Sur la droite, un hippocampe gris-vert, rayé comme il se doit mais plus proche du serpent de mer que d’un petit cheval, flotte sur un fond clair dont la texture évoque instinctivement une fresque antique. Dans la partie gauche du tableau, une fleur rose dans un fourreau de feuilles vertes jaillit triomphalement d’un petit pot, bancal et charmant, probablement sans âge, tacheté d’un bleu turquoise enfantin. Il y a tant de vie dans ce bouquet de couleurs que parler de nature morte serait une aberration. L’ensemble forme une scène singulière, inattendue, et l’audace de cette originalité constitue une des premières qualité de l’oeuvre de Corinne Tichadou qui commence souvent par Il était une fois… Références aux contes, sujets mythologiques, légendes et autres figures archétypales sont les matières premières – avec les couleurs dont elle fait un bel usage – de cette artiste dont la création est également très imprégnée de traditions, de culture catalane et de paysage de ses terres du sud (Port de Collioure, Taureau, Jouteur sétois…). 

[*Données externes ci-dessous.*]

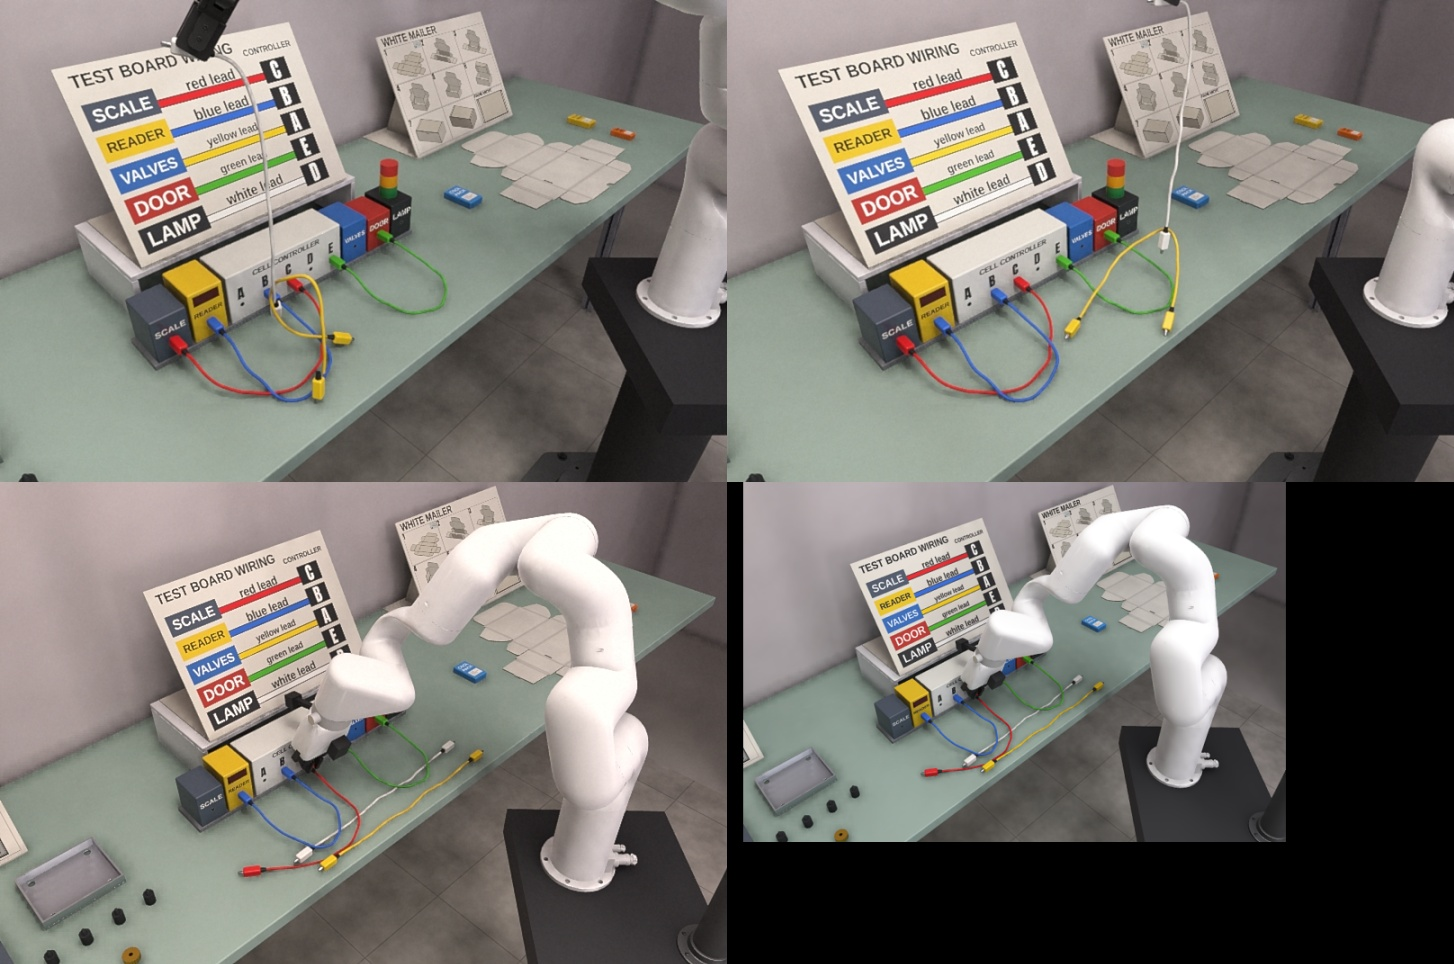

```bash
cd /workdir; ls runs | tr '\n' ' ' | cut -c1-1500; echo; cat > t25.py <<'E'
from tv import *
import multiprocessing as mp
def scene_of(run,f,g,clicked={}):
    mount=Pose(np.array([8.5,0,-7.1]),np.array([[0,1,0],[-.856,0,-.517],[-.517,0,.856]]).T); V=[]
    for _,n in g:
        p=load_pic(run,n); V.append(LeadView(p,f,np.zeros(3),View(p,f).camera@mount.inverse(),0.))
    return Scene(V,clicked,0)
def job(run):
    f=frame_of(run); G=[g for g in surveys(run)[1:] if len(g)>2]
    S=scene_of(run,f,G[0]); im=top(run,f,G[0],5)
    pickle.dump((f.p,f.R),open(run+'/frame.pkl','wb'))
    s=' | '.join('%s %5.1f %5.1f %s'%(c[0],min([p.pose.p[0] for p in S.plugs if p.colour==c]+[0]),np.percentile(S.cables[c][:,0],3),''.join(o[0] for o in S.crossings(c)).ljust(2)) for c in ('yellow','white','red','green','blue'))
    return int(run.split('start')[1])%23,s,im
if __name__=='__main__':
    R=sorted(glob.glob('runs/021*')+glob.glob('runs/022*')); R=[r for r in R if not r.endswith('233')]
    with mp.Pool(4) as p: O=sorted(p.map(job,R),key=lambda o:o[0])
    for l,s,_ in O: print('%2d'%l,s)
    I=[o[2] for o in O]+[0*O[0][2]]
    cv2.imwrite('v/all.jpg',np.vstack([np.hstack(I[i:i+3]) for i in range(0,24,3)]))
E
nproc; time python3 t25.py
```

Mais on ne saurait la réduire à un territoire tant son expression picturale a une portée universelle et qu’elle puise souvent dans des codes ou des figures exotiques, notamment du côté de l’Orient comme avec cette Déesse indienne plus vraie que nature, ce Samouraï convaincant ou encore un paysage de Montagne enneigé qui évoque immanquablement le mont Fuji. La peinture de Corinne Tichadou respire un joli parfum de liberté mais qui, sous les contours d’une apparente candeur n’est pas dénuée de profondeur. Une oeuvre délicate et affirmée qui mêle peinture, dessin, collage ou gravure avec une grande aisance dans des effets de matière sensibles, pour ne pas dire sensuels. Si Don Quichotte y côtoie régulièrement Saint-Georges terrassant le dragon, des scènes aussi variées que la Fuite en Egypte, des lutteurs de différentes traditions ou des motifs de danse classiques sont des parcelles de l’univers de cette artiste inclassable au geste poétique assuré.

Olivier Rousseau

Corinne Tichadou est une conteuse, en lieu et place du crayon ou de la parole elle emploie son pinceau … et son pinceau en dit long.

Nous partons de loin … Nous pouvons même remonter aux époques égyptiennes ou romaines. Voilà de petits personnages qui surgissent dans des tenues singulières mais que l’on peut découvrir dans les fresques de Pompeï où d’ailleurs. Elle peut faire des bonds passant de la Rome antique au moyen âge : jongleurs, chasseurs, troubadours, êtres étranges se succèdent sur ses tableaux et en rangs serrés courent et s’agitent sur la toile. Personnages aussi quelque fois inquiétants dans son imaginaire infini, elle nous amène sur tous les chemins, du fou du roi nous passons à la vierge et son enfant, les chameaux arrivent à pas lents, chargés de cadeaux, de myrrhe et d’encens.

Nous n’oublions pas le peuple des océans qui lui aussi a sa place dans l’œuvre de Corinne Tichadou. Pieuvres, sirènes, hippocampes montent du fond des mers et viennent, curieux, jeter un coup d’œil sur le monde des terriens, de longues barques venant et allant dont ne sais où, se déplacent sur de longs fleuves tranquilles, bordés de palétuviers.
De sages petites filles aux robes de princesse nous surveillent du coin de l’ œil, sont-elles si innocentes que celà ?
Et quant aux créatures étranges elles viennent en foule créée dans son imagmaire.

Corinne est un bon peintre, pouvant travailler toutes les techniques et tout cela pour notre grand bonheur.
Il faut la suivre sur le chemin où chacun de nous va pouvoir rêver car elle nous offre à voir des œuvres romantiques, inquiétantes sans nous donner la clé. A nous de rêver et d’adopter son monde.

J’ai exposé Corinne Tichadou à la galerie Mercure en 2009. L’époque était aux petits flacons … Dix ont passé, j’ai retrouvé Corinne dans ma nouvelle galerie EP à Béziers. Nous avons fait durant deux ans un bon chemin ensemble. Je lui souhaite une grande réussite et un bel avenir. La suite est encore longue lorsque tous ces personnages auront trouvé vie sur ses œuvres et dans notre imaginaire à nous, nous avons droit j’en suis persuadée à d’autres surprises. Suivez là, suivons là … Elle nous étonnera.